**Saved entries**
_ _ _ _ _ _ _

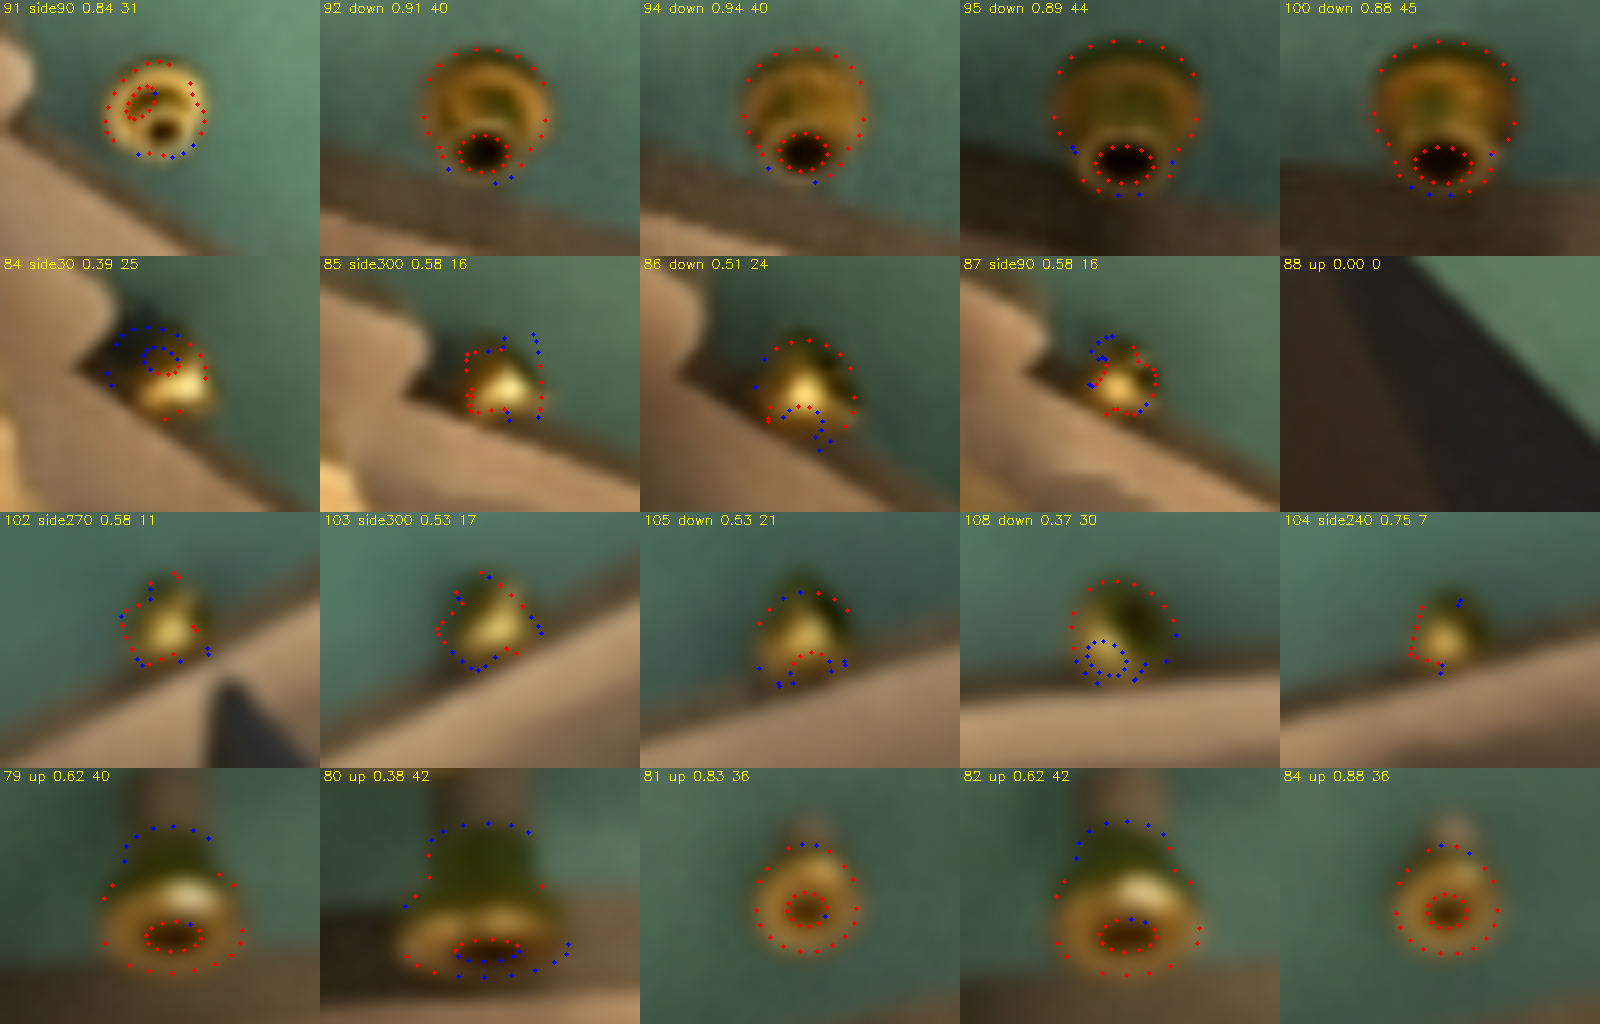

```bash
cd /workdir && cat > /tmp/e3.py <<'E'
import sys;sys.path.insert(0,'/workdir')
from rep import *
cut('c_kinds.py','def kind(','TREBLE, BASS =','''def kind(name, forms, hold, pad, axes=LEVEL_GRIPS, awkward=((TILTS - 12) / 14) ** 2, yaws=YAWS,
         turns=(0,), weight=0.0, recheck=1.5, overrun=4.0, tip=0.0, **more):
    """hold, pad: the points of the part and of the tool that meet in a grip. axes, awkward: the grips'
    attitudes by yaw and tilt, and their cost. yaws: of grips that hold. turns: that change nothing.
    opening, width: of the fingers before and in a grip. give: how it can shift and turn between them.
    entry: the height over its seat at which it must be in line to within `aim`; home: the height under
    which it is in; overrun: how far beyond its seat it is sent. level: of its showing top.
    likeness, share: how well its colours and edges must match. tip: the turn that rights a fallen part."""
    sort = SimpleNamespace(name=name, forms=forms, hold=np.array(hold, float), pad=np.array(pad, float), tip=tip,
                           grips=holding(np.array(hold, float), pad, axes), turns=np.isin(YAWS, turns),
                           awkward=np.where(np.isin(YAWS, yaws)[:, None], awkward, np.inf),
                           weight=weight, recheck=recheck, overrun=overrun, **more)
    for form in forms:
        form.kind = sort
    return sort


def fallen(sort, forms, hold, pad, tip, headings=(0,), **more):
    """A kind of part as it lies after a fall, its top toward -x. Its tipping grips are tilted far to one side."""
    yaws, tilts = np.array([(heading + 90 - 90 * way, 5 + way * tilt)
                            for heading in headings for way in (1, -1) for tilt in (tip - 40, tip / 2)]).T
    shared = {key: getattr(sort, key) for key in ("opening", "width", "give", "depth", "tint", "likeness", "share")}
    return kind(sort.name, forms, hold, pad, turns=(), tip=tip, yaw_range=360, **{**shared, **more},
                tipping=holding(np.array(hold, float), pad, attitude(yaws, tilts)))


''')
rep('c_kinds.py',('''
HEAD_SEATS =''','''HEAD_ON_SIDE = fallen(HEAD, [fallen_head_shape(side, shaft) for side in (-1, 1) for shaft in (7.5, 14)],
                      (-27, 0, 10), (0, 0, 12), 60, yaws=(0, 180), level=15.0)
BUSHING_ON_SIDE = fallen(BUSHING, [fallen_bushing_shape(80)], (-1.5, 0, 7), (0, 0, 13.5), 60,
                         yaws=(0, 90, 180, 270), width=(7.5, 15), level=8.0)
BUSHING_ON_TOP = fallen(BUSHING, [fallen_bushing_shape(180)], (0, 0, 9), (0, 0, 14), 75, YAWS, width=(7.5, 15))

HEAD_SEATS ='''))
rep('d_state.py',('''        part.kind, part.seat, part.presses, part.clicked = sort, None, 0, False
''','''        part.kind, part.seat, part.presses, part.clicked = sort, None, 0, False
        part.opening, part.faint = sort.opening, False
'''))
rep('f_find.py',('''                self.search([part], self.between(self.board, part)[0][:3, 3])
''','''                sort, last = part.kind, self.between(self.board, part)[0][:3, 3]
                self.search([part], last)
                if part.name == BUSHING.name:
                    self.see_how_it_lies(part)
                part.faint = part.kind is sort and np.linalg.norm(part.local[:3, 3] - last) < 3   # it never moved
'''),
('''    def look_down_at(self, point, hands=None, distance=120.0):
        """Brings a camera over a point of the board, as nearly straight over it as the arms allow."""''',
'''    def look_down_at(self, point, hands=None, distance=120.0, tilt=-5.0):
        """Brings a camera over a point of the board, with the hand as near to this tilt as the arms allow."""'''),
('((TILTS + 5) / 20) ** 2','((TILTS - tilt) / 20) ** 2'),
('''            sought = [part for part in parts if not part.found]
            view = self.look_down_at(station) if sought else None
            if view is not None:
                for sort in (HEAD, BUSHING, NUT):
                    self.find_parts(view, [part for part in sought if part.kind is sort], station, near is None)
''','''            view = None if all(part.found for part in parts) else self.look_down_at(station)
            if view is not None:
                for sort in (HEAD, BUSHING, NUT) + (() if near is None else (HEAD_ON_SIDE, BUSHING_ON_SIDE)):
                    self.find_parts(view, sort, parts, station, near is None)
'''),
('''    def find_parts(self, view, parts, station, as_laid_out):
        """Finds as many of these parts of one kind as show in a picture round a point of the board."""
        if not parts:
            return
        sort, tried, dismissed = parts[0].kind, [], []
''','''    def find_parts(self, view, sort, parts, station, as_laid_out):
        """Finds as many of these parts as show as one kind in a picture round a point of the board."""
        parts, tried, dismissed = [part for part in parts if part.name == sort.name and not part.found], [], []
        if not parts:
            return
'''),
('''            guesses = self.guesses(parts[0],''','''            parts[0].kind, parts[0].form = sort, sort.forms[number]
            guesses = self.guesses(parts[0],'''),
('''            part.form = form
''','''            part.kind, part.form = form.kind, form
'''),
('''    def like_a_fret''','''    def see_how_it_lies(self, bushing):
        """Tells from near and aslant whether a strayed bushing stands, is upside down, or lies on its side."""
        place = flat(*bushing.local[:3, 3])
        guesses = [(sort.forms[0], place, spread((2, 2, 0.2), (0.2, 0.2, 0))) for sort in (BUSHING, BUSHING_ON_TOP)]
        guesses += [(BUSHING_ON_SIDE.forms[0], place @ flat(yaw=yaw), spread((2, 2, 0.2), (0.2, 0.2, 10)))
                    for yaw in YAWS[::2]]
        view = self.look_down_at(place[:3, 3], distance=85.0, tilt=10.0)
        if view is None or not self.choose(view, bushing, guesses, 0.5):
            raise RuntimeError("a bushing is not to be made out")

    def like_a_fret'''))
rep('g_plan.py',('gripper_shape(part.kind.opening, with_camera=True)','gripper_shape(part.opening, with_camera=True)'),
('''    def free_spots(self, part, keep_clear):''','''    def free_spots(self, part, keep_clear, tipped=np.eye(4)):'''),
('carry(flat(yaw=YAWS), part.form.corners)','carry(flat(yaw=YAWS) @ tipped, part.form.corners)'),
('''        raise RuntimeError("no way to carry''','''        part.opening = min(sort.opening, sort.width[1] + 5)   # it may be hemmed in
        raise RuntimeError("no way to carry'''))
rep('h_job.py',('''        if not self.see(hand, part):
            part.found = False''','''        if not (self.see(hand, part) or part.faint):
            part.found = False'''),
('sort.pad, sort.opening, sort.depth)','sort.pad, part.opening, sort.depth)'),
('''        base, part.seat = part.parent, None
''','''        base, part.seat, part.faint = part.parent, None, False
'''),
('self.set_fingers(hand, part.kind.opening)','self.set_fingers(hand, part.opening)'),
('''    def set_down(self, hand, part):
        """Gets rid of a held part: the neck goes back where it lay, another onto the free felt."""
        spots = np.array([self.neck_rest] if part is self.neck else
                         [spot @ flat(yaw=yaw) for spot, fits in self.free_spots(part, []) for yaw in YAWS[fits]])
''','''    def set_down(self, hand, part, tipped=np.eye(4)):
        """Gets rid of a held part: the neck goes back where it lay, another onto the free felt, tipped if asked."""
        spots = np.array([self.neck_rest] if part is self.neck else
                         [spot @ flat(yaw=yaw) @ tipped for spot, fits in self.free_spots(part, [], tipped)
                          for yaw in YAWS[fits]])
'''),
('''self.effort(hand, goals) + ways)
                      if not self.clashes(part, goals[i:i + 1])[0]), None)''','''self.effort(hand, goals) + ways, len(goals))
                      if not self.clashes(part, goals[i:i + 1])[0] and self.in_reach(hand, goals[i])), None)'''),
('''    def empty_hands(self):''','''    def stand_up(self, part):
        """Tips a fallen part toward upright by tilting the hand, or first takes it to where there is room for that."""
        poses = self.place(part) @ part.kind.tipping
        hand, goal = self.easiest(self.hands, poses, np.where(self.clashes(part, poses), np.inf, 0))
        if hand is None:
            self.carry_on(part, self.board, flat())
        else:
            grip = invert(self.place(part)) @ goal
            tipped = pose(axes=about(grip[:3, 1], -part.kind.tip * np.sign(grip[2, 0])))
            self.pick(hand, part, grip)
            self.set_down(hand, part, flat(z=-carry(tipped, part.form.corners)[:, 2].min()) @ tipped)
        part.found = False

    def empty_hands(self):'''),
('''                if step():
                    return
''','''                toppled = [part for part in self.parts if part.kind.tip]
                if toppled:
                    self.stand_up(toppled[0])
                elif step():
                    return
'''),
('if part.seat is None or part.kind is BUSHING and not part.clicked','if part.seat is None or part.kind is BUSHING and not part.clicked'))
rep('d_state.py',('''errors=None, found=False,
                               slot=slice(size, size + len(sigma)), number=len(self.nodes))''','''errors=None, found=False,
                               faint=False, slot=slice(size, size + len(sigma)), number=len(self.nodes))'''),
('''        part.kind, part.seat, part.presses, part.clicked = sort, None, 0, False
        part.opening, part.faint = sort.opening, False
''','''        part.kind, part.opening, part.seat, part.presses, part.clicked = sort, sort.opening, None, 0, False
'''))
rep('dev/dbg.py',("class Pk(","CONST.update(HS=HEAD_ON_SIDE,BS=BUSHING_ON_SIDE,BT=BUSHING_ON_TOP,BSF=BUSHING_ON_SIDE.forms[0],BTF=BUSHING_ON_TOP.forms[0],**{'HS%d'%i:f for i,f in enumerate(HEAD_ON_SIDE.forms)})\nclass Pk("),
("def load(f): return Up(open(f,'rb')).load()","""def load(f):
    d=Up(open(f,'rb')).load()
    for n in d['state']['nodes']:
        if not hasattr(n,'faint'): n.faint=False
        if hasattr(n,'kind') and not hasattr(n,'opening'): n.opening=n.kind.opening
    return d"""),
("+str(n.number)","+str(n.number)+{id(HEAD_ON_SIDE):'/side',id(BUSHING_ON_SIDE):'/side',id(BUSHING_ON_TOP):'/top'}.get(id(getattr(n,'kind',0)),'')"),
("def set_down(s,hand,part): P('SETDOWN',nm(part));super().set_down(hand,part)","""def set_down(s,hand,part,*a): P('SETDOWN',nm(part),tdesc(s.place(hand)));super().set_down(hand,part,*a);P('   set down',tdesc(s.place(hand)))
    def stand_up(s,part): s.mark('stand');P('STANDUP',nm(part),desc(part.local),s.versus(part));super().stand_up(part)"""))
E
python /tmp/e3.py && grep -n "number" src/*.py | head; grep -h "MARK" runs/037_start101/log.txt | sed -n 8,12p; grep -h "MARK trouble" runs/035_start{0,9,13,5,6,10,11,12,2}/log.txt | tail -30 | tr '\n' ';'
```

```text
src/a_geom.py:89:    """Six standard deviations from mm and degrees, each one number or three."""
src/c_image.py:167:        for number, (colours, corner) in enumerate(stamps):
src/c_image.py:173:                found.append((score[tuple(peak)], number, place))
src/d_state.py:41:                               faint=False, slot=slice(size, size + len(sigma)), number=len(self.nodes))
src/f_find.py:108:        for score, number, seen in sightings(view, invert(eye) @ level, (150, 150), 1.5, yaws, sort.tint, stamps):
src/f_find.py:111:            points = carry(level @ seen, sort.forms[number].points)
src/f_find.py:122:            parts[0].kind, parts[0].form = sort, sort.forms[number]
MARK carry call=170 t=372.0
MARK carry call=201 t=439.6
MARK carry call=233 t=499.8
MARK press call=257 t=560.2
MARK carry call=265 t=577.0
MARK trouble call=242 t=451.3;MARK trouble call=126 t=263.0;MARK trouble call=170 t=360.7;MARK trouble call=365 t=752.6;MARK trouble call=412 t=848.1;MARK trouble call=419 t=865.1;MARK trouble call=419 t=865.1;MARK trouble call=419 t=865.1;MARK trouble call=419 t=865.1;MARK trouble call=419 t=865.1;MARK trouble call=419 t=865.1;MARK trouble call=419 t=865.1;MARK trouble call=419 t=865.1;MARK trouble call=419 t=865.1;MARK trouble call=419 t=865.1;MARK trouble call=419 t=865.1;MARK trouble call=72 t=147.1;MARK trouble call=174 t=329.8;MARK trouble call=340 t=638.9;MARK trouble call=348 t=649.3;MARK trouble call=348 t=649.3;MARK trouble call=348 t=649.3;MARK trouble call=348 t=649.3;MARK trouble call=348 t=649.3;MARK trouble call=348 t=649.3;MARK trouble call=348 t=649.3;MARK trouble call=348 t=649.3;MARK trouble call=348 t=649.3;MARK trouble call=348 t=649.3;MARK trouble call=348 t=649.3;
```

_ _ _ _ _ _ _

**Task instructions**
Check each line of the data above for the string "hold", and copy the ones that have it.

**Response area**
cut('c_kinds.py','def kind(','TREBLE, BASS =','''def kind(name, forms, hold, pad, axes=LEVEL_GRIPS, awkward=((TILTS - 12) / 14) ** 2, yaws=YAWS,
    """hold, pad: the points of the part and of the tool that meet in a grip. axes, awkward: the grips'
    attitudes by yaw and tilt, and their cost. yaws: of grips that hold. turns: that change nothing.
    sort = SimpleNamespace(name=name, forms=forms, hold=np.array(hold, float), pad=np.array(pad, float), tip=tip,
                           grips=holding(np.array(hold, float), pad, axes), turns=np.isin(YAWS, turns),
def fallen(sort, forms, hold, pad, tip, headings=(0,), **more):
    return kind(sort.name, forms, hold, pad, turns=(), tip=tip, yaw_range=360, **{**shared, **more},
                tipping=holding(np.array(hold, float), pad, attitude(yaws, tilts)))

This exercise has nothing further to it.